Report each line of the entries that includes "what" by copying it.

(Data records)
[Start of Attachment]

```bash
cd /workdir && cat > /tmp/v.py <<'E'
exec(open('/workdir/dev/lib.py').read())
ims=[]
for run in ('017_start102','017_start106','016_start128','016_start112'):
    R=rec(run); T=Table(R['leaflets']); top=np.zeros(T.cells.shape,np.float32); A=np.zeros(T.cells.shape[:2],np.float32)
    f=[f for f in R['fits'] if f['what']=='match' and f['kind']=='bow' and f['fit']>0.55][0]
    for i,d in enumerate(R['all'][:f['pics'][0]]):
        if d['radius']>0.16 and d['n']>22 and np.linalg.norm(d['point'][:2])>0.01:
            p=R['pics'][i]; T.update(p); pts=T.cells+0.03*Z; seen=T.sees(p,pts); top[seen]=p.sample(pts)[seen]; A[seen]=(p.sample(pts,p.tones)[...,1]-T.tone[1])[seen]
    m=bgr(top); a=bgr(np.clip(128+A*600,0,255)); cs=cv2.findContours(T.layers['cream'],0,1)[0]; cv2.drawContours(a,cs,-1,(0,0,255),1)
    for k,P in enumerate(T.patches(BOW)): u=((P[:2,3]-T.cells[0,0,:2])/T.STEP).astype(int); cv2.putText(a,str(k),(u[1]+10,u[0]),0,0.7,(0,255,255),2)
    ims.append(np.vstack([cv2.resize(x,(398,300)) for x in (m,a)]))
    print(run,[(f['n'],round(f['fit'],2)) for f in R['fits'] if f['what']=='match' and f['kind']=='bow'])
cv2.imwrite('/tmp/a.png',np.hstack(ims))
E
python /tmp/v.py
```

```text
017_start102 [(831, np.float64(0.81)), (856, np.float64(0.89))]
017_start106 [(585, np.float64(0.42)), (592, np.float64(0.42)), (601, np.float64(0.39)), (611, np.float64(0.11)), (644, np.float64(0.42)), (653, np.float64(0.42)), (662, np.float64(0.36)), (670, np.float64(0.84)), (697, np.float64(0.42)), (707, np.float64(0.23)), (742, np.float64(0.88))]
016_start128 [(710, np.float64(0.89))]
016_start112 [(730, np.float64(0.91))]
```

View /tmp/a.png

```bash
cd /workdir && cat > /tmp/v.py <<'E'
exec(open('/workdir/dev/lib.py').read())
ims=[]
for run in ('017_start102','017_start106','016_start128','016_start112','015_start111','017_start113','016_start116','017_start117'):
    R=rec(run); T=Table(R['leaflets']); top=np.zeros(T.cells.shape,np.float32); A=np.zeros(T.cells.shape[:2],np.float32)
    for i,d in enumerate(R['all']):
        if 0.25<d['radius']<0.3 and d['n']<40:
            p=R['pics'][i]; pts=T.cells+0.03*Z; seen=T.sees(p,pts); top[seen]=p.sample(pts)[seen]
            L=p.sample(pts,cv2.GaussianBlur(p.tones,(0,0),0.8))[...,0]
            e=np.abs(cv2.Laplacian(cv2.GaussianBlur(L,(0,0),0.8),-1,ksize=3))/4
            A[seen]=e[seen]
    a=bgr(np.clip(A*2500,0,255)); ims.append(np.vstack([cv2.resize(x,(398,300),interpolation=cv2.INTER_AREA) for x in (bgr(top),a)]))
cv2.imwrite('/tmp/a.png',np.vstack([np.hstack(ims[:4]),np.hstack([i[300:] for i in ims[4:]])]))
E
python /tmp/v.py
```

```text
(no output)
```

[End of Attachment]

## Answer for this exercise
    f=[f for f in R['fits'] if f['what']=='match' and f['kind']=='bow' and f['fit']>0.55][0]
    print(run,[(f['n'],round(f['fit'],2)) for f in R['fits'] if f['what']=='match' and f['kind']=='bow'])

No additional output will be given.